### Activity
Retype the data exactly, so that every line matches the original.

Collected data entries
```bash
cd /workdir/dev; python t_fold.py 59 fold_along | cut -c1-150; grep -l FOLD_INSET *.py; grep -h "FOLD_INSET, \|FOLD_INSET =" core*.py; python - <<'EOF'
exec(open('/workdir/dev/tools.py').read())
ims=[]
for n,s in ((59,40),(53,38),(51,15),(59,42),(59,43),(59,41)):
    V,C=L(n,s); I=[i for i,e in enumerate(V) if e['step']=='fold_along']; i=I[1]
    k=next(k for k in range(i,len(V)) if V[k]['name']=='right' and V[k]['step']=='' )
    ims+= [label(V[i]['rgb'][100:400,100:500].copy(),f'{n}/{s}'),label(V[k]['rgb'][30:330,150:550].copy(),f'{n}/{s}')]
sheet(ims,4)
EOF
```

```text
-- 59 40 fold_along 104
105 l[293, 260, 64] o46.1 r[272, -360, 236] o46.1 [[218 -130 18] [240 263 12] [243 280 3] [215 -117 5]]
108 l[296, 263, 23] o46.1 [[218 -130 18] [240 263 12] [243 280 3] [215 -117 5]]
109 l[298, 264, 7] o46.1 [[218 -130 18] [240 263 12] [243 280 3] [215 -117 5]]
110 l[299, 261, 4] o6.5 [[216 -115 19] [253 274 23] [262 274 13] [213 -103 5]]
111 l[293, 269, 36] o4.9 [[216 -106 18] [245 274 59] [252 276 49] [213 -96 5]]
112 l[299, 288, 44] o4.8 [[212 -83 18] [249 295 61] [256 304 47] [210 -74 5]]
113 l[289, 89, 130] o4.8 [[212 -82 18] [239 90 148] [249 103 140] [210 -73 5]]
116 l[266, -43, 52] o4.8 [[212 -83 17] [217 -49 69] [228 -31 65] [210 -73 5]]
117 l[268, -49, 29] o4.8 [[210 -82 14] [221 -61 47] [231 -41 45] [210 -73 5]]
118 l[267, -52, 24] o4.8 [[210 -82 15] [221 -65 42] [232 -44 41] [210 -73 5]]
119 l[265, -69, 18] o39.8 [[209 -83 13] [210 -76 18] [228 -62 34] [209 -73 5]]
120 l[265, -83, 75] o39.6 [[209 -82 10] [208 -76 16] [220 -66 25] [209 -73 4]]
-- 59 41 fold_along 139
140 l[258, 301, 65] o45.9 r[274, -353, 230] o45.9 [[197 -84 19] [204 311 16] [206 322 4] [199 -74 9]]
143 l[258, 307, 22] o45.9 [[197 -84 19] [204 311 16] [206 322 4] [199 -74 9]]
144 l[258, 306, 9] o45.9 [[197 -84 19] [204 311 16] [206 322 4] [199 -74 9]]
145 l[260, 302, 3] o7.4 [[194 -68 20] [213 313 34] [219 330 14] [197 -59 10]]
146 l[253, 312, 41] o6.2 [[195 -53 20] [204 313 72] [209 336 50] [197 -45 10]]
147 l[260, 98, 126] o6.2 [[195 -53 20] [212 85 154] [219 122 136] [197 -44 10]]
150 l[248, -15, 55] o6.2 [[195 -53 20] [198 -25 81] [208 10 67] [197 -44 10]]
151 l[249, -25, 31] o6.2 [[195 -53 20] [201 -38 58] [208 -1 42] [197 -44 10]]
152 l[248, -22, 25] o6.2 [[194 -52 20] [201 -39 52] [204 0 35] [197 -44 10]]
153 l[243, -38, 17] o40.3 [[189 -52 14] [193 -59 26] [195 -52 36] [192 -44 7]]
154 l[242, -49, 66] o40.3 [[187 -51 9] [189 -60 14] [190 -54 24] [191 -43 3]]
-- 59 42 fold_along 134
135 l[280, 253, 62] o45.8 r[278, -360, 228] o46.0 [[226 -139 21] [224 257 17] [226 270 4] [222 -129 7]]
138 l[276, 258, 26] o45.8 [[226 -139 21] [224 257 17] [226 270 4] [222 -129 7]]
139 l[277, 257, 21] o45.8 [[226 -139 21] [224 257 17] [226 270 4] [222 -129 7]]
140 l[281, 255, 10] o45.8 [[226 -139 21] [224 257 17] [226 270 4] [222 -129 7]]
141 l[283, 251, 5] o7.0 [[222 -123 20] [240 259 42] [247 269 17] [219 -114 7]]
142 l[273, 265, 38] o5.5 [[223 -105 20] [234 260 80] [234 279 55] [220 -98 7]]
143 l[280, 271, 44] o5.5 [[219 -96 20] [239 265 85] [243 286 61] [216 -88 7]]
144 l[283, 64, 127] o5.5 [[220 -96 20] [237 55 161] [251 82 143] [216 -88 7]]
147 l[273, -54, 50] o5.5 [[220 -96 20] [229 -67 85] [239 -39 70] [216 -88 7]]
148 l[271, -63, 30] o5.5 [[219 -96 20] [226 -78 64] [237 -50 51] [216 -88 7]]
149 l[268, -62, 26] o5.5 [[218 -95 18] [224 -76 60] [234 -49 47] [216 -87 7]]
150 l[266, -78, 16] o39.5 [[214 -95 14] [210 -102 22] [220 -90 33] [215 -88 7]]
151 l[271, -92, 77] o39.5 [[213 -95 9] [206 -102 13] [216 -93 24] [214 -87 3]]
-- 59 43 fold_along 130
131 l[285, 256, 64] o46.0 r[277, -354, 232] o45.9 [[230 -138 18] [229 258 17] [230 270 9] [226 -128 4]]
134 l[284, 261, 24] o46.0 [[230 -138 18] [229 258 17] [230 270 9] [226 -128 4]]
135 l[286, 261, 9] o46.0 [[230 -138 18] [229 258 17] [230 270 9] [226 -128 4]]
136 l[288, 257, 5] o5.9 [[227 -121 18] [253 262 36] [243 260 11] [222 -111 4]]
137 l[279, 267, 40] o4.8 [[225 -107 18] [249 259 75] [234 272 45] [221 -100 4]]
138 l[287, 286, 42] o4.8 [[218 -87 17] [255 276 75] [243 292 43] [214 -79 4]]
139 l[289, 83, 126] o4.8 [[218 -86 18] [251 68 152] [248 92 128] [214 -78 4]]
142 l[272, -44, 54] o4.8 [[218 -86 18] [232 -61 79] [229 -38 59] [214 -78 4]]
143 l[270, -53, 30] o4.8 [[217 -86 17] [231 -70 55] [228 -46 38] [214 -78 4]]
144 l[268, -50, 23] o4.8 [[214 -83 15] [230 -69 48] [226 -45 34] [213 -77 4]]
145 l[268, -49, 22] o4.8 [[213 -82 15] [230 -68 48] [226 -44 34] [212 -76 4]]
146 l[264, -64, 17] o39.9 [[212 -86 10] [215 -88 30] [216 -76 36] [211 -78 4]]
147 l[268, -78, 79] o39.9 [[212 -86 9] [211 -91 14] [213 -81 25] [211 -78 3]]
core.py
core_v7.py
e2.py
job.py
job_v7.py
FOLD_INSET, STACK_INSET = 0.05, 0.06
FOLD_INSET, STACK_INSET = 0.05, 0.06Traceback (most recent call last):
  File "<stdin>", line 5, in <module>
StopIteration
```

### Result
```bash
cd /workdir/dev; python t_fold.py 59 fold_along | cut -c1-150; grep -l FOLD_INSET *.py; grep -h "FOLD_INSET, \|FOLD_INSET =" core*.py; python - <<'EOF'
exec(open('/workdir/dev/tools.py').read())
ims=[]
for n,s in ((59,40),(53,38),(51,15),(59,42),(59,43),(59,41)):
    V,C=L(n,s); I=[i for i,e in enumerate(V) if e['step']=='fold_along']; i=I[1]
    k=next(k for k in range(i,len(V)) if V[k]['name']=='right' and V[k]['step']=='' )
    ims+= [label(V[i]['rgb'][100:400,100:500].copy(),f'{n}/{s}'),label(V[k]['rgb'][30:330,150:550].copy(),f'{n}/{s}')]
sheet(ims,4)
EOF
```

```text
-- 59 40 fold_along 104
105 l[293, 260, 64] o46.1 r[272, -360, 236] o46.1 [[218 -130 18] [240 263 12] [243 280 3] [215 -117 5]]
108 l[296, 263, 23] o46.1 [[218 -130 18] [240 263 12] [243 280 3] [215 -117 5]]
109 l[298, 264, 7] o46.1 [[218 -130 18] [240 263 12] [243 280 3] [215 -117 5]]
110 l[299, 261, 4] o6.5 [[216 -115 19] [253 274 23] [262 274 13] [213 -103 5]]
111 l[293, 269, 36] o4.9 [[216 -106 18] [245 274 59] [252 276 49] [213 -96 5]]
112 l[299, 288, 44] o4.8 [[212 -83 18] [249 295 61] [256 304 47] [210 -74 5]]
113 l[289, 89, 130] o4.8 [[212 -82 18] [239 90 148] [249 103 140] [210 -73 5]]
116 l[266, -43, 52] o4.8 [[212 -83 17] [217 -49 69] [228 -31 65] [210 -73 5]]
117 l[268, -49, 29] o4.8 [[210 -82 14] [221 -61 47] [231 -41 45] [210 -73 5]]
118 l[267, -52, 24] o4.8 [[210 -82 15] [221 -65 42] [232 -44 41] [210 -73 5]]
119 l[265, -69, 18] o39.8 [[209 -83 13] [210 -76 18] [228 -62 34] [209 -73 5]]
120 l[265, -83, 75] o39.6 [[209 -82 10] [208 -76 16] [220 -66 25] [209 -73 4]]
-- 59 41 fold_along 139
140 l[258, 301, 65] o45.9 r[274, -353, 230] o45.9 [[197 -84 19] [204 311 16] [206 322 4] [199 -74 9]]
143 l[258, 307, 22] o45.9 [[197 -84 19] [204 311 16] [206 322 4] [199 -74 9]]
144 l[258, 306, 9] o45.9 [[197 -84 19] [204 311 16] [206 322 4] [199 -74 9]]
145 l[260, 302, 3] o7.4 [[194 -68 20] [213 313 34] [219 330 14] [197 -59 10]]
146 l[253, 312, 41] o6.2 [[195 -53 20] [204 313 72] [209 336 50] [197 -45 10]]
147 l[260, 98, 126] o6.2 [[195 -53 20] [212 85 154] [219 122 136] [197 -44 10]]
150 l[248, -15, 55] o6.2 [[195 -53 20] [198 -25 81] [208 10 67] [197 -44 10]]
151 l[249, -25, 31] o6.2 [[195 -53 20] [201 -38 58] [208 -1 42] [197 -44 10]]
152 l[248, -22, 25] o6.2 [[194 -52 20] [201 -39 52] [204 0 35] [197 -44 10]]
153 l[243, -38, 17] o40.3 [[189 -52 14] [193 -59 26] [195 -52 36] [192 -44 7]]
154 l[242, -49, 66] o40.3 [[187 -51 9] [189 -60 14] [190 -54 24] [191 -43 3]]
-- 59 42 fold_along 134
135 l[280, 253, 62] o45.8 r[278, -360, 228] o46.0 [[226 -139 21] [224 257 17] [226 270 4] [222 -129 7]]
138 l[276, 258, 26] o45.8 [[226 -139 21] [224 257 17] [226 270 4] [222 -129 7]]
139 l[277, 257, 21] o45.8 [[226 -139 21] [224 257 17] [226 270 4] [222 -129 7]]
140 l[281, 255, 10] o45.8 [[226 -139 21] [224 257 17] [226 270 4] [222 -129 7]]
141 l[283, 251, 5] o7.0 [[222 -123 20] [240 259 42] [247 269 17] [219 -114 7]]
142 l[273, 265, 38] o5.5 [[223 -105 20] [234 260 80] [234 279 55] [220 -98 7]]
143 l[280, 271, 44] o5.5 [[219 -96 20] [239 265 85] [243 286 61] [216 -88 7]]
144 l[283, 64, 127] o5.5 [[220 -96 20] [237 55 161] [251 82 143] [216 -88 7]]
147 l[273, -54, 50] o5.5 [[220 -96 20] [229 -67 85] [239 -39 70] [216 -88 7]]
148 l[271, -63, 30] o5.5 [[219 -96 20] [226 -78 64] [237 -50 51] [216 -88 7]]
149 l[268, -62, 26] o5.5 [[218 -95 18] [224 -76 60] [234 -49 47] [216 -87 7]]
150 l[266, -78, 16] o39.5 [[214 -95 14] [210 -102 22] [220 -90 33] [215 -88 7]]
151 l[271, -92, 77] o39.5 [[213 -95 9] [206 -102 13] [216 -93 24] [214 -87 3]]
-- 59 43 fold_along 130
131 l[285, 256, 64] o46.0 r[277, -354, 232] o45.9 [[230 -138 18] [229 258 17] [230 270 9] [226 -128 4]]
134 l[284, 261, 24] o46.0 [[230 -138 18] [229 258 17] [230 270 9] [226 -128 4]]
135 l[286, 261, 9] o46.0 [[230 -138 18] [229 258 17] [230 270 9] [226 -128 4]]
136 l[288, 257, 5] o5.9 [[227 -121 18] [253 262 36] [243 260 11] [222 -111 4]]
137 l[279, 267, 40] o4.8 [[225 -107 18] [249 259 75] [234 272 45] [221 -100 4]]
138 l[287, 286, 42] o4.8 [[218 -87 17] [255 276 75] [243 292 43] [214 -79 4]]
139 l[289, 83, 126] o4.8 [[218 -86 18] [251 68 152] [248 92 128] [214 -78 4]]
142 l[272, -44, 54] o4.8 [[218 -86 18] [232 -61 79] [229 -38 59] [214 -78 4]]
143 l[270, -53, 30] o4.8 [[217 -86 17] [231 -70 55] [228 -46 38] [214 -78 4]]
144 l[268, -50, 23] o4.8 [[214 -83 15] [230 -69 48] [226 -45 34] [213 -77 4]]
145 l[268, -49, 22] o4.8 [[213 -82 15] [230 -68 48] [226 -44 34] [212 -76 4]]
146 l[264, -64, 17] o39.9 [[212 -86 10] [215 -88 30] [216 -76 36] [211 -78 4]]
147 l[268, -78, 79] o39.9 [[212 -86 9] [211 -91 14] [213 -81 25] [211 -78 3]]
core.py
core_v7.py
e2.py
job.py
job_v7.py
FOLD_INSET, STACK_INSET = 0.05, 0.06
FOLD_INSET, STACK_INSET = 0.05, 0.06Traceback (most recent call last):
  File "<stdin>", line 5, in <module>
StopIteration
```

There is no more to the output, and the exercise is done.